Succeeding in today's economy requires lighting-fast reflexes and the ability to communicate and collaborate across the globe.
Communicating and collaborating well does not have to drain your energy and creativity by spending extended hours engaging in regional and global telephone conferences and exchanging many email messages. Using new technology, like blogs, wisely can allow you to show and tell colleagues in other parts of the company and the world what you are working on without having to be present. Just allow yourself and your associates to shift your attention from supervision to collaboration over internal and external networks.

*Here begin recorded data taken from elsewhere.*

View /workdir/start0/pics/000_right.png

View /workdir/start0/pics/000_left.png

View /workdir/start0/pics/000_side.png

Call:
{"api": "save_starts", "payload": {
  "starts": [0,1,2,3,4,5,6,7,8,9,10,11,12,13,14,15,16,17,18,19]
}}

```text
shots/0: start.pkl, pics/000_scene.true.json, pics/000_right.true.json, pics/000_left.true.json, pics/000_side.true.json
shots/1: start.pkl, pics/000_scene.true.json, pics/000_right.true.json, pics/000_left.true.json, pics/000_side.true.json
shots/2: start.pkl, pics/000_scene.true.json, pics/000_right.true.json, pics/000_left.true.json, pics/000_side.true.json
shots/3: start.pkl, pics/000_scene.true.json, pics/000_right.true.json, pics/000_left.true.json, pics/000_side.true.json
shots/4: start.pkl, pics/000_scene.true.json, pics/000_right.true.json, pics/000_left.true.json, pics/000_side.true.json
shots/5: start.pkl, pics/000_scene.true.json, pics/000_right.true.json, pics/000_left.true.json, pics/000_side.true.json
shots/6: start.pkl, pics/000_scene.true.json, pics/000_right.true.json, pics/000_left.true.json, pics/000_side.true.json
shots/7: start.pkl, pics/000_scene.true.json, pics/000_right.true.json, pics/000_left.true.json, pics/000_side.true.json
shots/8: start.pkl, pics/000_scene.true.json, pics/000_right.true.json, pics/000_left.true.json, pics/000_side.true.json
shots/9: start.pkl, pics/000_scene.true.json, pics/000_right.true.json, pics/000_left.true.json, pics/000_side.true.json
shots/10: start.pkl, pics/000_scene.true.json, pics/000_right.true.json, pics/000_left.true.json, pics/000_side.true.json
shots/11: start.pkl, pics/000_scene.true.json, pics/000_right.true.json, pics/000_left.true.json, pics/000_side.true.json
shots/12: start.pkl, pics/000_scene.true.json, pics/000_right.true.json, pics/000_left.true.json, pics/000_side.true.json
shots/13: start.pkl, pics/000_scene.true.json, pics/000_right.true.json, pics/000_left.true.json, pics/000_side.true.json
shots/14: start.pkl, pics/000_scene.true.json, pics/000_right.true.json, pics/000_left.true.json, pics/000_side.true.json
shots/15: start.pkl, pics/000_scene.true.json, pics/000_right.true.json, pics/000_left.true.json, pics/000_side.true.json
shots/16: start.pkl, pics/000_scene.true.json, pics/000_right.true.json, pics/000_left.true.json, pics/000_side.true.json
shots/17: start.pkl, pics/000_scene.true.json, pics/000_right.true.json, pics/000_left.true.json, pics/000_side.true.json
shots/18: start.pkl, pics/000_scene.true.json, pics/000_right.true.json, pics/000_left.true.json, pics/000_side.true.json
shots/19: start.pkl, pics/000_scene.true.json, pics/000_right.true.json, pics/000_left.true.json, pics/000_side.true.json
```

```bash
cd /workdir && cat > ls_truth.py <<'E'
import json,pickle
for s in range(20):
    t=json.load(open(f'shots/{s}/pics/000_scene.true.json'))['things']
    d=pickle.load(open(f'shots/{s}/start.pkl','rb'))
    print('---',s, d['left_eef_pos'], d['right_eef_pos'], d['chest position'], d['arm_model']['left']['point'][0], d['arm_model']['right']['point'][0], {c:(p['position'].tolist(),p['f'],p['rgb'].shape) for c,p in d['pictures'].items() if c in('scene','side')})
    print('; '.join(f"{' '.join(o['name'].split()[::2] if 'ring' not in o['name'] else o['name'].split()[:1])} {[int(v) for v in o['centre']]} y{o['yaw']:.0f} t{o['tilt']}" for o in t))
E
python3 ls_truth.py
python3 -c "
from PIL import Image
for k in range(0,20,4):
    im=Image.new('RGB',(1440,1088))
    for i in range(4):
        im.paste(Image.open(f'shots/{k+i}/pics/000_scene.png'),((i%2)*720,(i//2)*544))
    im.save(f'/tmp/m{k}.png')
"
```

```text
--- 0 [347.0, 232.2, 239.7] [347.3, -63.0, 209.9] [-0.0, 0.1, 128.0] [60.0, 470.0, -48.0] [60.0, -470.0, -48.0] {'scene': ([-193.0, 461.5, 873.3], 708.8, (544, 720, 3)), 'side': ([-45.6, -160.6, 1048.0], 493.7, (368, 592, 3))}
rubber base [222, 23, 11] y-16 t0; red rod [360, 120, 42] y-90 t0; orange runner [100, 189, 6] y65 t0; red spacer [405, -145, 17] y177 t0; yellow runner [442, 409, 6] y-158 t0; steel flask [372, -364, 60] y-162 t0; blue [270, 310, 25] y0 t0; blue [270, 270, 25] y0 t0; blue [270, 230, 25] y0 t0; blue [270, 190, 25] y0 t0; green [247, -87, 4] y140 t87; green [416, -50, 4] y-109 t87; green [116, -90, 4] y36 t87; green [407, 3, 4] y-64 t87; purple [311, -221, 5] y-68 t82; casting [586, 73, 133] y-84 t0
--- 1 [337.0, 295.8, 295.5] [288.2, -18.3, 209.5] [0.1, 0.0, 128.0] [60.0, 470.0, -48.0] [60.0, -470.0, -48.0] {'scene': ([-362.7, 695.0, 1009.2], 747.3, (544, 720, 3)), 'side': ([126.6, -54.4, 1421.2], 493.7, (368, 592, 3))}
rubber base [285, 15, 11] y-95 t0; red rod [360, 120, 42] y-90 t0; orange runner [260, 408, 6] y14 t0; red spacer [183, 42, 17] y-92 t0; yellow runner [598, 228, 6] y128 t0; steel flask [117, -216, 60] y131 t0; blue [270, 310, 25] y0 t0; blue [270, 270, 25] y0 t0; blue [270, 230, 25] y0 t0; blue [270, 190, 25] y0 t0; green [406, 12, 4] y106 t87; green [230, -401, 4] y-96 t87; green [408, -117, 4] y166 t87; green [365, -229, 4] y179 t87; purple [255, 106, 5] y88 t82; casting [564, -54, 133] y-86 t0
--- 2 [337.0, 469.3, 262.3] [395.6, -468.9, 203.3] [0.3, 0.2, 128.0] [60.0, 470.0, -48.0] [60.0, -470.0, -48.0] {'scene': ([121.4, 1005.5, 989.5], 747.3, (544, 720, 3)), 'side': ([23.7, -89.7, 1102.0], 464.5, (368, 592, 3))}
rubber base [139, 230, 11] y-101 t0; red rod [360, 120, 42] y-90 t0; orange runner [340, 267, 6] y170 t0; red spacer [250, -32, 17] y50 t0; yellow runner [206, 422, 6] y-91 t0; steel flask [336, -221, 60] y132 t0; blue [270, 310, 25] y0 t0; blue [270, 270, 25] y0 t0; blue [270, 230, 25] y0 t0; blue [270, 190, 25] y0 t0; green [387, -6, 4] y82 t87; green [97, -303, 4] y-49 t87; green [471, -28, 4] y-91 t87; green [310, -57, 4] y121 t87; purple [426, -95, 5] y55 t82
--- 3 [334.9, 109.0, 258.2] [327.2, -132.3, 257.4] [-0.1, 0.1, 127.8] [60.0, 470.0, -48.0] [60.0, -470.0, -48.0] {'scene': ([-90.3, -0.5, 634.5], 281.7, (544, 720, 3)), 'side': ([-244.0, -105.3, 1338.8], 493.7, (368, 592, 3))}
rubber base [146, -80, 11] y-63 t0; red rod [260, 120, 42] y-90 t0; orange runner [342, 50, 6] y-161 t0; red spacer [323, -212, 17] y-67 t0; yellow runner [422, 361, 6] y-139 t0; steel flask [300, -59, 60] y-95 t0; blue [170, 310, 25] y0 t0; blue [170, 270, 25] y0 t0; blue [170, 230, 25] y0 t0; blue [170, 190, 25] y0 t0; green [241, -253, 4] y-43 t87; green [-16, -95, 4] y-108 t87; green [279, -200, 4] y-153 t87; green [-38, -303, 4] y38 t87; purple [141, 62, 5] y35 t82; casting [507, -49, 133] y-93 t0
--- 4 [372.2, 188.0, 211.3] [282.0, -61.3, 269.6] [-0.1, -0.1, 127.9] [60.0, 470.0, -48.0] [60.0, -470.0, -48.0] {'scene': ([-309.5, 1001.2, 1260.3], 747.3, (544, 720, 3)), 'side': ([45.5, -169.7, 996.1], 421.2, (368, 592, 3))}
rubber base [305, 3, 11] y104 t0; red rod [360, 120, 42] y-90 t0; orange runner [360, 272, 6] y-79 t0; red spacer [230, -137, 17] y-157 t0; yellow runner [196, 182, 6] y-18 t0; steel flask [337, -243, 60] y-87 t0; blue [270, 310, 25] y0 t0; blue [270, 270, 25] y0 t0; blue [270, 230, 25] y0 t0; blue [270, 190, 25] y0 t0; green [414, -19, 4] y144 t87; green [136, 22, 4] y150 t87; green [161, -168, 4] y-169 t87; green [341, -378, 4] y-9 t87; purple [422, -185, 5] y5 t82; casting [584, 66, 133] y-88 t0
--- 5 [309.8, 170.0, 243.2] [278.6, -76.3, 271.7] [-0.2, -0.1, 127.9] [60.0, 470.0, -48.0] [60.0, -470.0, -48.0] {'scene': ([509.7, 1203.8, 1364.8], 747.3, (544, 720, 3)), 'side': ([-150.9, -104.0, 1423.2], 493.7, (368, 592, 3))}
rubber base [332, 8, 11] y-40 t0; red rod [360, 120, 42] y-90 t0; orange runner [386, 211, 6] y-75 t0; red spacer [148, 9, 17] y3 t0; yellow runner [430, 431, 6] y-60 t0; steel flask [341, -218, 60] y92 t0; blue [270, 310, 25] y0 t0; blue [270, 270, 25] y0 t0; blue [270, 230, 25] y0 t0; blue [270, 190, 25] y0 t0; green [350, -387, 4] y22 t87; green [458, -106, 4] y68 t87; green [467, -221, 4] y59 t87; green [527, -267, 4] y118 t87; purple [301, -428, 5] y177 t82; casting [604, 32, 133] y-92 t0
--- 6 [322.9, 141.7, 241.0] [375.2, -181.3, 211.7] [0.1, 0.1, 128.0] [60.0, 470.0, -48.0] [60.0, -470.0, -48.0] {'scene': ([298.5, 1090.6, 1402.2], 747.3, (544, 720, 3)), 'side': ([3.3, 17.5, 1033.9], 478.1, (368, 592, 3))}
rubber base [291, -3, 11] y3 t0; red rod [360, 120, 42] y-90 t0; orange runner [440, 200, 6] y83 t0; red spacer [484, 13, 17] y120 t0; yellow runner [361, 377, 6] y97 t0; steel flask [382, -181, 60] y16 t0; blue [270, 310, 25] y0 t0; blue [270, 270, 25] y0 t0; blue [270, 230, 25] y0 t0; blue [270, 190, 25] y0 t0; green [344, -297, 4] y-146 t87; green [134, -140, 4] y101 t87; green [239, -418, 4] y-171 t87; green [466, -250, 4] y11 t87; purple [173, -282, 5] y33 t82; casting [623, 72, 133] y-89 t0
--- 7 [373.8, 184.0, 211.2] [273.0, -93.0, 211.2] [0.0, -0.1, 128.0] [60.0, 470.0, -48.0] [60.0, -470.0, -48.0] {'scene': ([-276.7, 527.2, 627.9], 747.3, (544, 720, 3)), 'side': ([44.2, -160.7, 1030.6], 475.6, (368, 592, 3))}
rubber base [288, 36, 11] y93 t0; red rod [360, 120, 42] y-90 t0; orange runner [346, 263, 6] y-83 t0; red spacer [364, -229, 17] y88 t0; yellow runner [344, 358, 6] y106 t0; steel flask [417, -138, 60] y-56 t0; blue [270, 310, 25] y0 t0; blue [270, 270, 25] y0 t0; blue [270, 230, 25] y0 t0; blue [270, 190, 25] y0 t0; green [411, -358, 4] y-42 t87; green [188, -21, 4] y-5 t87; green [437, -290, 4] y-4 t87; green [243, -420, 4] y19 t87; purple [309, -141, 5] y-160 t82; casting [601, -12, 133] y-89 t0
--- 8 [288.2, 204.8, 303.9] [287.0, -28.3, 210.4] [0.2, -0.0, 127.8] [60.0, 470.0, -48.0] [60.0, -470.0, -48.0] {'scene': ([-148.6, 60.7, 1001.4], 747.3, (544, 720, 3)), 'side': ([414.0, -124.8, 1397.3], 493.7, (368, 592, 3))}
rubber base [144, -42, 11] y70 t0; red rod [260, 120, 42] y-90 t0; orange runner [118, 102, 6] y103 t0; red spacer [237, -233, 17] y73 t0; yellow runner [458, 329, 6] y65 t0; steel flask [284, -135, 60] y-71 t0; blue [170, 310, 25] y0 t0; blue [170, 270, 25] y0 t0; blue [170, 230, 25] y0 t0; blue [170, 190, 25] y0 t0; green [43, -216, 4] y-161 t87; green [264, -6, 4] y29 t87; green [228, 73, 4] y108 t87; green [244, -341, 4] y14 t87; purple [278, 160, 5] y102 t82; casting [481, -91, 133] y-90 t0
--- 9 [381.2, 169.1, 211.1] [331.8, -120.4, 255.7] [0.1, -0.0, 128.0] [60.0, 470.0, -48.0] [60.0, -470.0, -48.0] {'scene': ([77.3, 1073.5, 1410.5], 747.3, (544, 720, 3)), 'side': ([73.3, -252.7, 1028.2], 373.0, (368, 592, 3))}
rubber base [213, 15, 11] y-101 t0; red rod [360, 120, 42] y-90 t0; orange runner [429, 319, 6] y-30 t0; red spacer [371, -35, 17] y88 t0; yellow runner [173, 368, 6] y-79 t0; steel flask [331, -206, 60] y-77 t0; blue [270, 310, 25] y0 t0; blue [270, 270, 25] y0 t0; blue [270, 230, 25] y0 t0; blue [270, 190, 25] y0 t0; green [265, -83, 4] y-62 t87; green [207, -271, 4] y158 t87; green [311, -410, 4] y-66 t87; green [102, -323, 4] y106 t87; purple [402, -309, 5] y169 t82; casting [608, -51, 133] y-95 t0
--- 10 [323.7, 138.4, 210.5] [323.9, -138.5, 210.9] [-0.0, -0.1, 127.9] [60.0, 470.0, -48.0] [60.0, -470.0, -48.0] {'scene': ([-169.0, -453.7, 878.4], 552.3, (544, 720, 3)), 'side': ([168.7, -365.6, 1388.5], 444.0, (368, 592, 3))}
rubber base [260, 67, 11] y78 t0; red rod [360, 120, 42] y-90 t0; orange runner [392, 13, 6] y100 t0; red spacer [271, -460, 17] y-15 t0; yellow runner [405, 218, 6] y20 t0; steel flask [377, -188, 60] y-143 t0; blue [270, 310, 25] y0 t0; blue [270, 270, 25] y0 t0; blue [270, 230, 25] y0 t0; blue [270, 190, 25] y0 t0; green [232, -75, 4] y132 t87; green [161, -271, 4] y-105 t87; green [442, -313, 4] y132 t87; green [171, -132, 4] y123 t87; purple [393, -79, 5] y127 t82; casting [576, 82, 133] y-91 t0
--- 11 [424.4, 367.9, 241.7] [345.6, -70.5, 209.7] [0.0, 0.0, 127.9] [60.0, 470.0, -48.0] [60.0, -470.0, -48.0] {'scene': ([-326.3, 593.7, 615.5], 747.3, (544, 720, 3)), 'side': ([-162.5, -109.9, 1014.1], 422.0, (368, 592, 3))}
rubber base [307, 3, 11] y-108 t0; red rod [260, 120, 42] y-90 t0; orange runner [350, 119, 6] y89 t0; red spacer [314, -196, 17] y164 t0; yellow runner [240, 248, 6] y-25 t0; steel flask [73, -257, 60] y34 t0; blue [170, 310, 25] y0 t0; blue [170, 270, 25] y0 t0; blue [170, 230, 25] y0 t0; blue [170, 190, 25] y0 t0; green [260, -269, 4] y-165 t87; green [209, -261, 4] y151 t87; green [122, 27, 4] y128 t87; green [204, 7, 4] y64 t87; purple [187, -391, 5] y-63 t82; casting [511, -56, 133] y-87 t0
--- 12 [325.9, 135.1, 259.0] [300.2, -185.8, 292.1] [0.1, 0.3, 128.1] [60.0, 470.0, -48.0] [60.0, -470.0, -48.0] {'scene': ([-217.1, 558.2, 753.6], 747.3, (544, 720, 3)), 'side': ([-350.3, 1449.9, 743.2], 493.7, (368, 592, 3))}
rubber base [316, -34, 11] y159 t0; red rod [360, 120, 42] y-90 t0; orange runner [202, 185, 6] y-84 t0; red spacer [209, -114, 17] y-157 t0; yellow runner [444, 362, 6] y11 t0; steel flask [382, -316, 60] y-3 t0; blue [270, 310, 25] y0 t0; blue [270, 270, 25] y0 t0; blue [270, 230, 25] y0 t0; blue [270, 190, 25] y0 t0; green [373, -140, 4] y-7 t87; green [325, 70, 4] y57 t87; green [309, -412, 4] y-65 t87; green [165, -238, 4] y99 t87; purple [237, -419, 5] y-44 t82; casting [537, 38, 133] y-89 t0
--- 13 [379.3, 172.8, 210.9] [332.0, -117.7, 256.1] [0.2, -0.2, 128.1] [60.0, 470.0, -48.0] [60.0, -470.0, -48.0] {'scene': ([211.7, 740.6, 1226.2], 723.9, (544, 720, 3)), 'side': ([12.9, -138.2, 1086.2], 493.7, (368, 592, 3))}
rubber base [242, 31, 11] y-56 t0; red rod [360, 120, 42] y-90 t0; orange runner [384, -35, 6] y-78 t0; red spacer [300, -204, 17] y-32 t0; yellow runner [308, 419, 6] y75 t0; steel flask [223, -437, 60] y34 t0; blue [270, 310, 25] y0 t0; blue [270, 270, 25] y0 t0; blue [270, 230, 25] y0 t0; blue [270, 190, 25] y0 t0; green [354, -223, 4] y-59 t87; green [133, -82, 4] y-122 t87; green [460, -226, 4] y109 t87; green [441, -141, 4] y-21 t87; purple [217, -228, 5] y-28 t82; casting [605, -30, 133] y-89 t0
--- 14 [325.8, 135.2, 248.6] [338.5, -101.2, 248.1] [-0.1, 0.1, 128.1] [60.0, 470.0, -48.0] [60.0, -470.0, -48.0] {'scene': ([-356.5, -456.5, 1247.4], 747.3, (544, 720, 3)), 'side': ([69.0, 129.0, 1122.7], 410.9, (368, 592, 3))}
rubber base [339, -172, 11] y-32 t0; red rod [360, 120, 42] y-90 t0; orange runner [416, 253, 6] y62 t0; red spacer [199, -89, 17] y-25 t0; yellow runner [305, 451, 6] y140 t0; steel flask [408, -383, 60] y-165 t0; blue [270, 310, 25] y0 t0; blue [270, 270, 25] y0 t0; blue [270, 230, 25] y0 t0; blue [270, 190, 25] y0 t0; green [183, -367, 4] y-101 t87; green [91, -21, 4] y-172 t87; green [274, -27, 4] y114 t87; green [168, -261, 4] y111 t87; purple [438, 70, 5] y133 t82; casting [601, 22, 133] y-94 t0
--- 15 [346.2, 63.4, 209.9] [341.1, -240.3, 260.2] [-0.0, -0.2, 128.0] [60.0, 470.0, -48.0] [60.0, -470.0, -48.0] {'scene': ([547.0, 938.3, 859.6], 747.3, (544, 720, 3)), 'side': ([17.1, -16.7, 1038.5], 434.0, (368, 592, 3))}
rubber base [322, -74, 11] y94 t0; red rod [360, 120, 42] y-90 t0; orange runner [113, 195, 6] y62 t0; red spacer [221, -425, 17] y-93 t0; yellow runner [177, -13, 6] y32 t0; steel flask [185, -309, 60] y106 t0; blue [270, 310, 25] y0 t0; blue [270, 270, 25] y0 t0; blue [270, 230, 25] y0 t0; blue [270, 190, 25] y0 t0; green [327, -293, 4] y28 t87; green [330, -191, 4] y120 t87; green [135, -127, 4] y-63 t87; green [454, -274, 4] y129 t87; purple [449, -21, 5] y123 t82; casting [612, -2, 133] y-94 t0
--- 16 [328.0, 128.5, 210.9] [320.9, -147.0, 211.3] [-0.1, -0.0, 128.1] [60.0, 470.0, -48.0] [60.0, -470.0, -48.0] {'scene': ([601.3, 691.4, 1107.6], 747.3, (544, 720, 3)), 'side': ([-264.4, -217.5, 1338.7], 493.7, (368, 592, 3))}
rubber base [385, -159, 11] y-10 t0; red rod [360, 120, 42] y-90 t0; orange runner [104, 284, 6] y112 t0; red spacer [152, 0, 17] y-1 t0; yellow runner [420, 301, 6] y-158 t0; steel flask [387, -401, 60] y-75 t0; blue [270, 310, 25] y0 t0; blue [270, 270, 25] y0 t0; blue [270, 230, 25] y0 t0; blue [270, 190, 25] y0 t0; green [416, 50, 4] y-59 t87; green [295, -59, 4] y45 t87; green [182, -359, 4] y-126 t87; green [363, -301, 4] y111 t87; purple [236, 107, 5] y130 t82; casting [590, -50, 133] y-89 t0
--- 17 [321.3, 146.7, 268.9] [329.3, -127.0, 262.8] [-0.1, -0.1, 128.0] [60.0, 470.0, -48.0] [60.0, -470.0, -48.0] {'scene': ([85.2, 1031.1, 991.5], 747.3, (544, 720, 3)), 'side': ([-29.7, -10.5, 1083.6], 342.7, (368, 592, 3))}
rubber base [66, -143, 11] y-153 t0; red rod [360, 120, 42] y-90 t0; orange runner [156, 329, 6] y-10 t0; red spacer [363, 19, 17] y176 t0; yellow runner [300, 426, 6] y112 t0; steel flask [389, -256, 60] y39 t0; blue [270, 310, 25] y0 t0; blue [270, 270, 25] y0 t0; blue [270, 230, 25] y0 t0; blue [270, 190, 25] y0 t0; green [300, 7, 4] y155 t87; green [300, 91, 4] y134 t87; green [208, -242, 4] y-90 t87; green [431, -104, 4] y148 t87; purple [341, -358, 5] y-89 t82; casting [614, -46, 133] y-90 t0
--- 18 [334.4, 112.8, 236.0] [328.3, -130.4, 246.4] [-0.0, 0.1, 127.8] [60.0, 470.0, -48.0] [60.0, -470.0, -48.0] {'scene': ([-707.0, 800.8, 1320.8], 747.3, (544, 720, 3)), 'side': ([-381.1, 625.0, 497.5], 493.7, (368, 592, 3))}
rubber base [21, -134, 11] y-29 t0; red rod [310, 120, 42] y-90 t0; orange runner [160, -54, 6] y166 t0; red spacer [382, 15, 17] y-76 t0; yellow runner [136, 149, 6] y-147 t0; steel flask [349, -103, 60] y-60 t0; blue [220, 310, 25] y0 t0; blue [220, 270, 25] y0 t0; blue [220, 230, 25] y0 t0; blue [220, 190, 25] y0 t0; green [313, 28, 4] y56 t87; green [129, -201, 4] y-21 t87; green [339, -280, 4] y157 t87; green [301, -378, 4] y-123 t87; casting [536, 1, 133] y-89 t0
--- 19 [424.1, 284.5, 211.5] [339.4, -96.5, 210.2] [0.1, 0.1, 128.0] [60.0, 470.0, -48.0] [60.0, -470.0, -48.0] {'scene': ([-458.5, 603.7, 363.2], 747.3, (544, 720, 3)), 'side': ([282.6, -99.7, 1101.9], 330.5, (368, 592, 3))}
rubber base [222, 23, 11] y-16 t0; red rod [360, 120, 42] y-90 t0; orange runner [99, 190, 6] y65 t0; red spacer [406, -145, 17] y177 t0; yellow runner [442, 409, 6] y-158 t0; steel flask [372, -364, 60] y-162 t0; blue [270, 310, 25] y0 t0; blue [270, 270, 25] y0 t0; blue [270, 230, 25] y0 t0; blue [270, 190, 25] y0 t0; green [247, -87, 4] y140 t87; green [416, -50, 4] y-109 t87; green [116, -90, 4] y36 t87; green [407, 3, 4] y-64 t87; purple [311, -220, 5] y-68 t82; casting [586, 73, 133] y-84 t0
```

62% of Americans have no idea what a blog is. The answer: A frequently updated website consisting of personal observations and excerpts from other sources, typically run by a single person.
Jacob Crossman, a software engineer at Soar Technology Inc. in Ann Arbor, MI, uses blogging tools from Palo Alto, CA-based Socialtext Inc. to keep an up-to-date engineering notebook on his ideas about a particular project that can be accessed by other project participants.
"One of the disadvantages of a paper-based engineering notebook is that it's hard to find things unless you want to go through it manually," Crossman says. "So I decided to use the blog feature of Socialtext's software to keep track of my ideas. I would type them in, and then they're immediately searchable using another feature of the software." He is also able to link to other documents about the project using the blog entry.
Crossman is not alone. Weblogs, or blogs, which let anyone with an Internet browser and some easy-to-use software publish a personalized diary online, have emerged as a valuable knowledge management and communication tool in business and social networks.